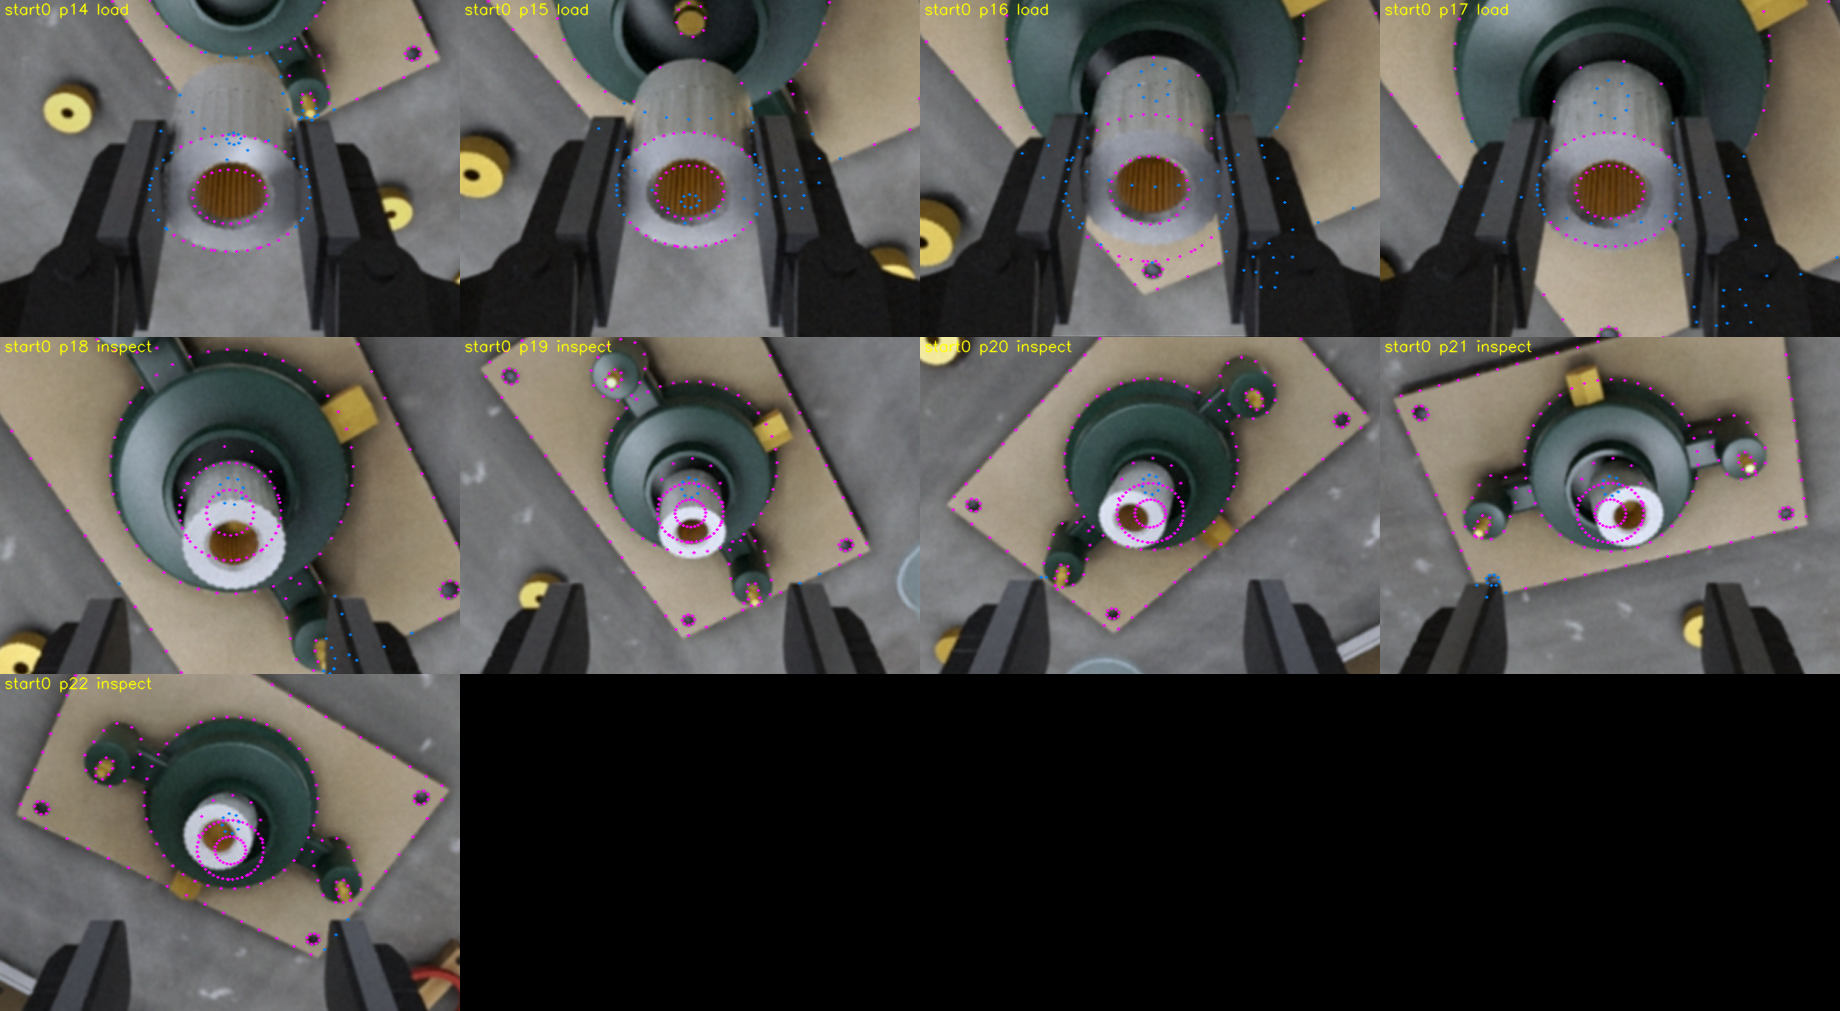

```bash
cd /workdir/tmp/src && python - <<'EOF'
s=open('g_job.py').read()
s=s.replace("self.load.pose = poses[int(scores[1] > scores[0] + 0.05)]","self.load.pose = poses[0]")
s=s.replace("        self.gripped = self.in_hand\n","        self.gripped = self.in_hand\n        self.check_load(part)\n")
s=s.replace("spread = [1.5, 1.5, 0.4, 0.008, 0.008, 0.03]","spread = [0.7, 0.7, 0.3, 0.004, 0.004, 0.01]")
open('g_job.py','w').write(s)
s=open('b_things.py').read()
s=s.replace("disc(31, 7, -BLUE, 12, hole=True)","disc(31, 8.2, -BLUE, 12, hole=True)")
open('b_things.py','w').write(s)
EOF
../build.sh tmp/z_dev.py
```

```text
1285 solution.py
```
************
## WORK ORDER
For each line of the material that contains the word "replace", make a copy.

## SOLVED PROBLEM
s=s.replace("self.load.pose = poses[int(scores[1] > scores[0] + 0.05)]","self.load.pose = poses[0]")
s=s.replace("        self.gripped = self.in_hand\n","        self.gripped = self.in_hand\n        self.check_load(part)\n")
s=s.replace("spread = [1.5, 1.5, 0.4, 0.008, 0.008, 0.03]","spread = [0.7, 0.7, 0.3, 0.004, 0.004, 0.01]")
s=s.replace("disc(31, 7, -BLUE, 12, hole=True)","disc(31, 8.2, -BLUE, 12, hole=True)")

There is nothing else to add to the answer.